The study investigates whether combining paired corticospinal-motoneuronal stimulation (PCMS) with acute intermittent hypoxia (AIH) can enhance spinal plasticity in humans with spinal cord injury (SCI). PCMS involves stimulating the motor cortex and a peripheral nerve, while AIH involves alternating periods of low and normal oxygen levels. The researchers found that PCMS combined with AIH led to greater increases in motor evoked potentials (MEPs) compared to PCMS with sham AIH, suggesting that AIH can potentiate the effects of PCMS on spinal synapses.
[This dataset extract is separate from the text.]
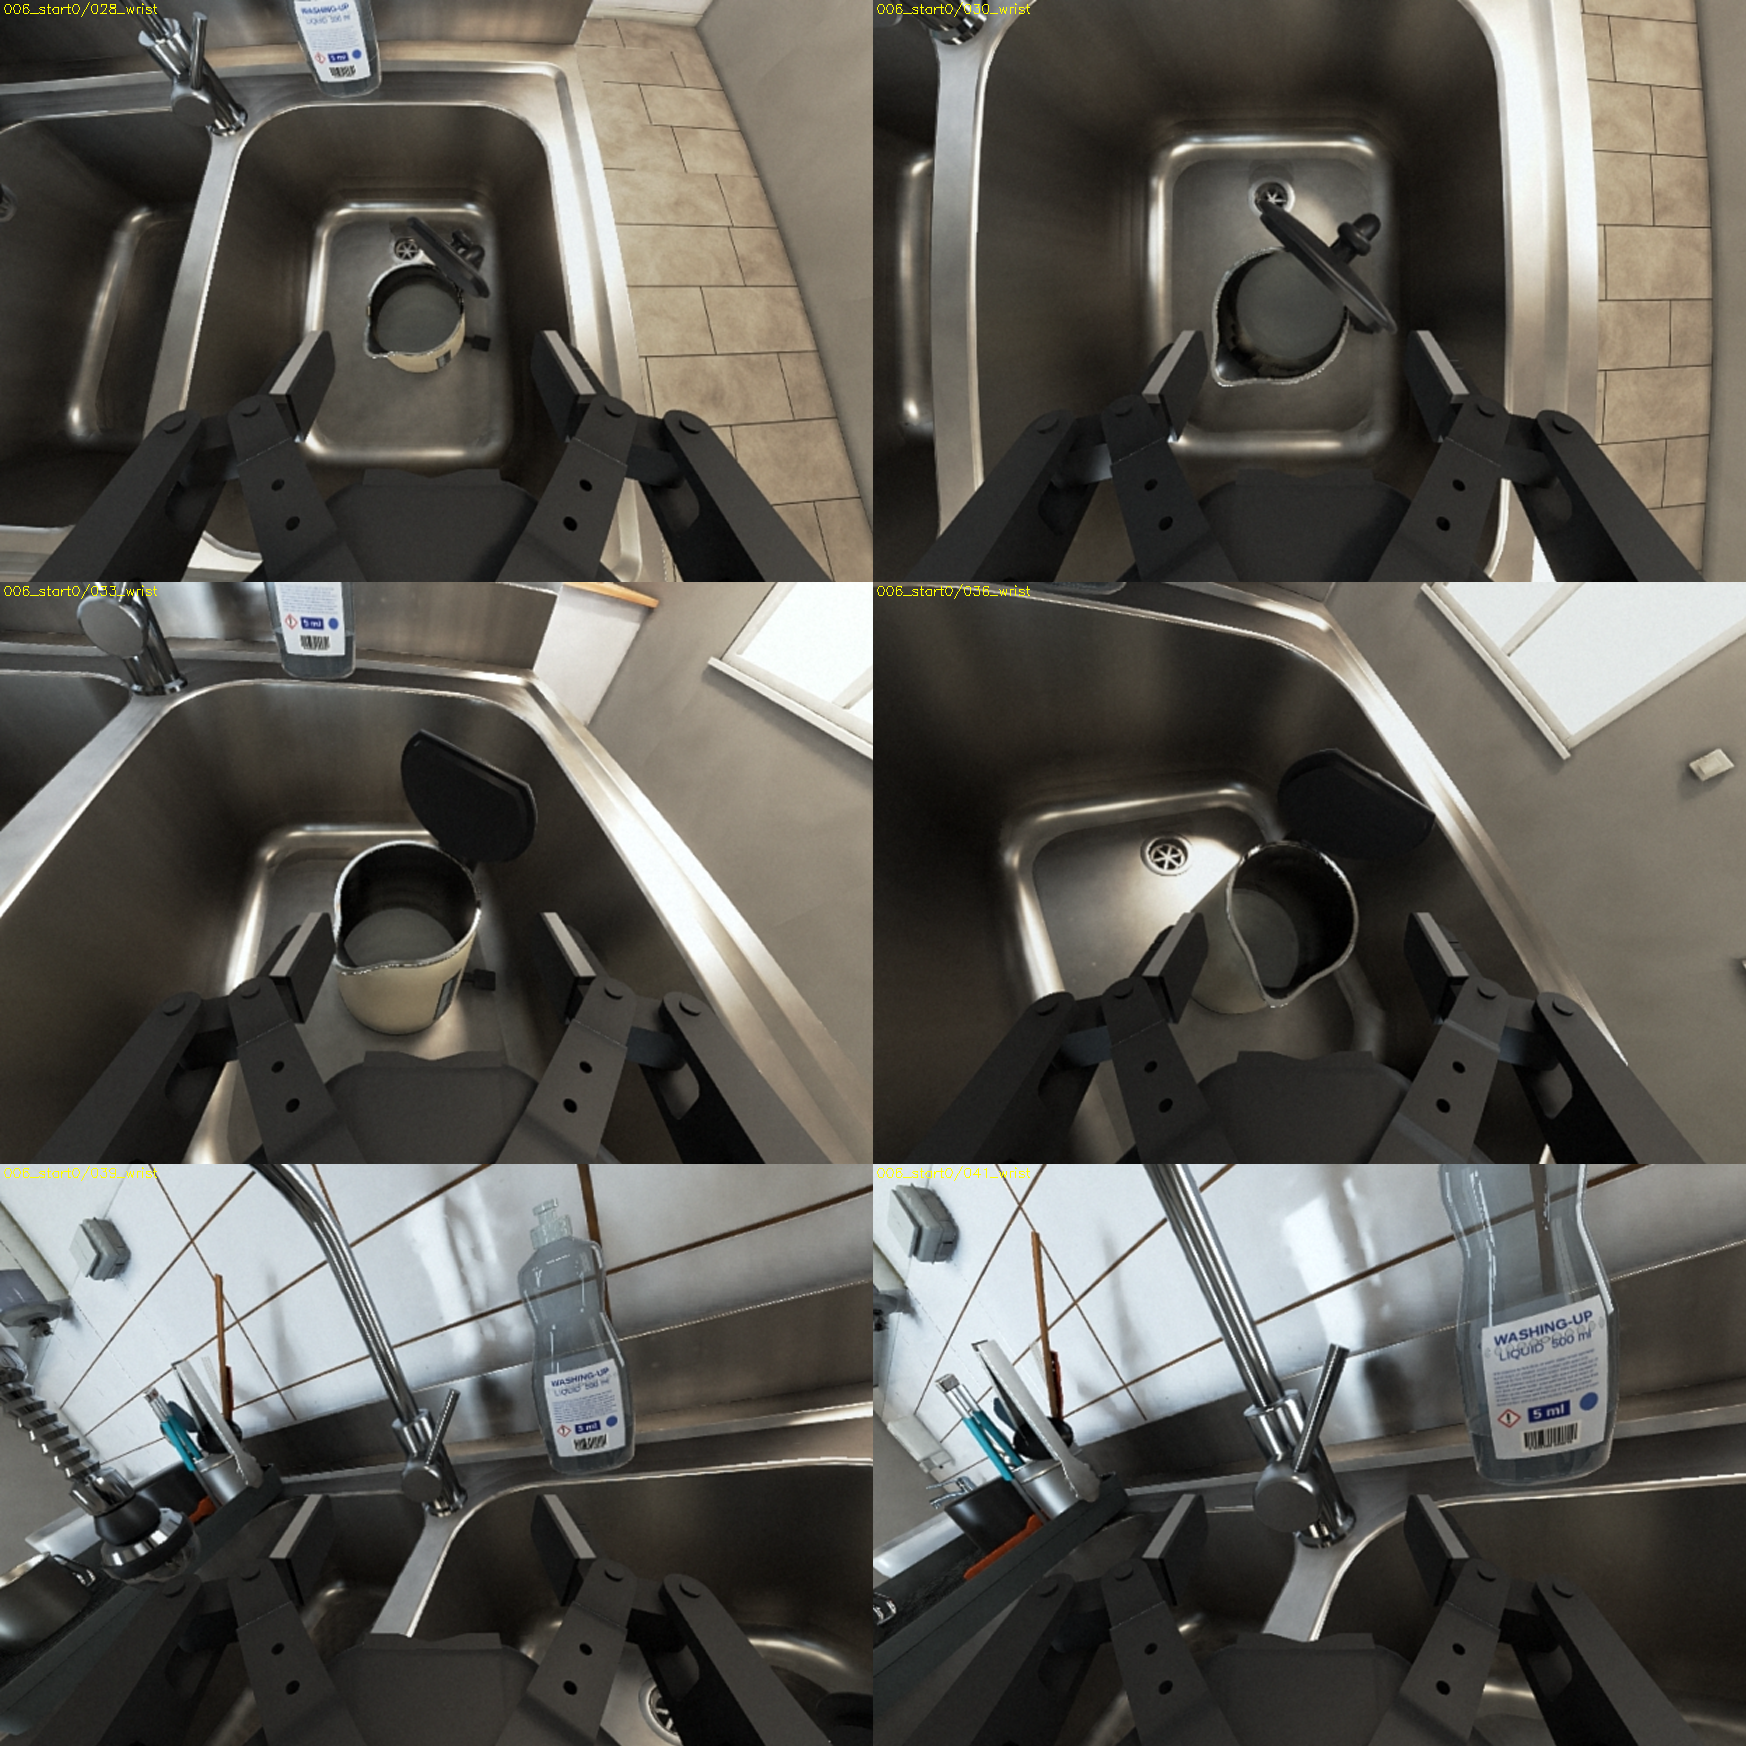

MEPs are a measure of how easily the motor cortex can activate muscles. However, the combined treatment did not result in significant changes in voluntary motor output, indicating that the physiological changes may not always translate directly into improved motor function. This suggests that different thresholds may exist for physiological versus behavioral gains.

Study Duration
Not specified
Participants
16 spinal cord injured participants (mean age 50.2±12.8 years; 4 females)
Evidence Level
Level 2: Randomized controlled trial

Key Findings

  • 1
    PCMS combined with AIH resulted in a significantly greater increase in MEP amplitude compared to PCMS with sham AIH, suggesting enhanced corticospinal excitability.
  • 2
    The potentiation of MEPs was observed with both magnetic and electrical stimulation, indicating a spinal origin for the observed plasticity.
  • 3
    While both PCMS+AIH and PCMS+sham-AIH increased EMG activity during small voluntary contractions, there was no significant difference between the two protocols, and no changes were observed in maximal voluntary contraction (MVC).

Research Summary

This study investigated the effects of combining PCMS with AIH on spinal plasticity in humans with chronic incomplete SCI. The hypothesis was that PCMS combined with AIH would boost spinal plasticity more than PCMS combined with sham AIH. The results showed that PCMS combined with AIH significantly increased MEP amplitudes elicited by both magnetic and electrical stimulation compared to PCMS combined with sham AIH, suggesting a synergistic effect on corticospinal excitability at the spinal level. Despite the enhanced physiological outcomes, the combined intervention did not significantly improve voluntary motor output (small voluntary contractions or MVC), suggesting that the threshold for physiological changes may be lower than that for behavioral changes in this population.

Practical Implications

Combinatorial Therapy Potential

AIH can be used as an effective strategy to enhance PCMS-induced spinal synaptic plasticity.

Targeted Plasticity

PCMS and AIH may target different motoneuron pools, with PCMS favoring low-threshold and AIH potentially influencing high-threshold motoneurons.

Threshold Considerations

The study highlights the need to consider different thresholds for physiological and behavioral gains when using combinatorial treatment approaches for SCI.

Study Limitations

  • 1
    The study used a fixed FiO2 of 9% for all participants, regardless of individual responsiveness to hypoxia.
  • 2
    Only EMG activity was measured during maximal voluntary contraction; future studies should include torque measurements.
  • 3
    The study only assessed the immediate effects of a single session of PCMS and AIH; longer-term effects need investigation.